The thing that you're missing is that most models in a given range only differ by their DPI. iPhone 3GS -> iPhone 4 was a simple doubling of resolution in each direction. Update an apps resource file to include extra bitmaps with the same name as the existing ones but with @2x on the end of the name and the system automatically picks the right one for you. The same when it came from moving to the iPad 2 -> iPad 3, just add extra bitmaps. The iPad Mini looks to software like an iPad 2, so no changes there. With the iPhone 5 Apple update the SDK so that it could automatically reflow forms on larger screens. Code had to be updated to use this.

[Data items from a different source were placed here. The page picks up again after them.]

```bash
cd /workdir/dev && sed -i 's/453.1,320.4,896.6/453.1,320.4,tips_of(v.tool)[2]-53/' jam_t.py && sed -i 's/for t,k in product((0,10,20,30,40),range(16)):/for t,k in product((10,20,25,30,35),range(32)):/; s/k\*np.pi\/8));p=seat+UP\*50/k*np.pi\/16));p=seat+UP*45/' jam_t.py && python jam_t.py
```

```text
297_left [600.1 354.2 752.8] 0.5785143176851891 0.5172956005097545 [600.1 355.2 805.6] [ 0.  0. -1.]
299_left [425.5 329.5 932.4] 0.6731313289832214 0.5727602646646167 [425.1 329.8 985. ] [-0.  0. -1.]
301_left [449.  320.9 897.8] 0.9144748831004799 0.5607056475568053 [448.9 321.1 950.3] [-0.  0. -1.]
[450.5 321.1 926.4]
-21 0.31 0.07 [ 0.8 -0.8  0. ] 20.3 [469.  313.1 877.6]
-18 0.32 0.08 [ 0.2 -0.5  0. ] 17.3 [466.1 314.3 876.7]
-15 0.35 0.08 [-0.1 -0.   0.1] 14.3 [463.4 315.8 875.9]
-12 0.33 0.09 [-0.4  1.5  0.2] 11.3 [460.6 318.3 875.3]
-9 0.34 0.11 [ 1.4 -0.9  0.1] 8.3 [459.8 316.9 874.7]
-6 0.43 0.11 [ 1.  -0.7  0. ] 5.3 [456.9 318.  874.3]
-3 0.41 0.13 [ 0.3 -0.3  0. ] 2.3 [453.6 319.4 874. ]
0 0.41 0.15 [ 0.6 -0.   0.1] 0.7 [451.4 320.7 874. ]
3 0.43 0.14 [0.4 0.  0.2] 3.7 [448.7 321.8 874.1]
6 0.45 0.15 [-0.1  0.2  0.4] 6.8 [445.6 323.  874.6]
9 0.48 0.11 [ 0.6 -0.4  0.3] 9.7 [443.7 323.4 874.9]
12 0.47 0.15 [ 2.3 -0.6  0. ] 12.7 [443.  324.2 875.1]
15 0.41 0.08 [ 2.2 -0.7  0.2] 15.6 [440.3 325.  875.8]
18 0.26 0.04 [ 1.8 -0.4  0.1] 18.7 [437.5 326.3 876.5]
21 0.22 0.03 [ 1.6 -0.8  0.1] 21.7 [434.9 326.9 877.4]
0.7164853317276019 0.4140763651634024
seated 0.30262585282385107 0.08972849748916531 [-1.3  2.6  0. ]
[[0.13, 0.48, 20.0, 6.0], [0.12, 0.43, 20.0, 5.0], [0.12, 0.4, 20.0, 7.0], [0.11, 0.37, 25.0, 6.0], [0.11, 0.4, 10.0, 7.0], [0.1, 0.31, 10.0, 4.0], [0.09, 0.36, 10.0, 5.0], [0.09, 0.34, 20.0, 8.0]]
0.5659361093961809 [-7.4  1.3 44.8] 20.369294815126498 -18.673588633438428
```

So developers need to write code to support the iPhone (using the reflow) with two sets of bitmaps, plus if they want to support the iPad they need a set of forms designed for that (again with 2 bitmaps for everything). One program, two sets of forms (phone and iPad versions of the app), a maximum of 4 bitmaps for each item on the form (if you can't share the bitmaps between phone and pad) otherwise 2 (low and high DPI).

The problem that Android has is the concept that one size suits all. In practice iOS developers have made significant changes to their forms to make use of the extra screen real-estate. That's where Android is at a disadvantage in the App marketplace - there are only something like 10,000 apps that have been coded for Android to make use of a bigger tablet screen vs 300,000 for the iPad, and many of the gaps are from big-name providers.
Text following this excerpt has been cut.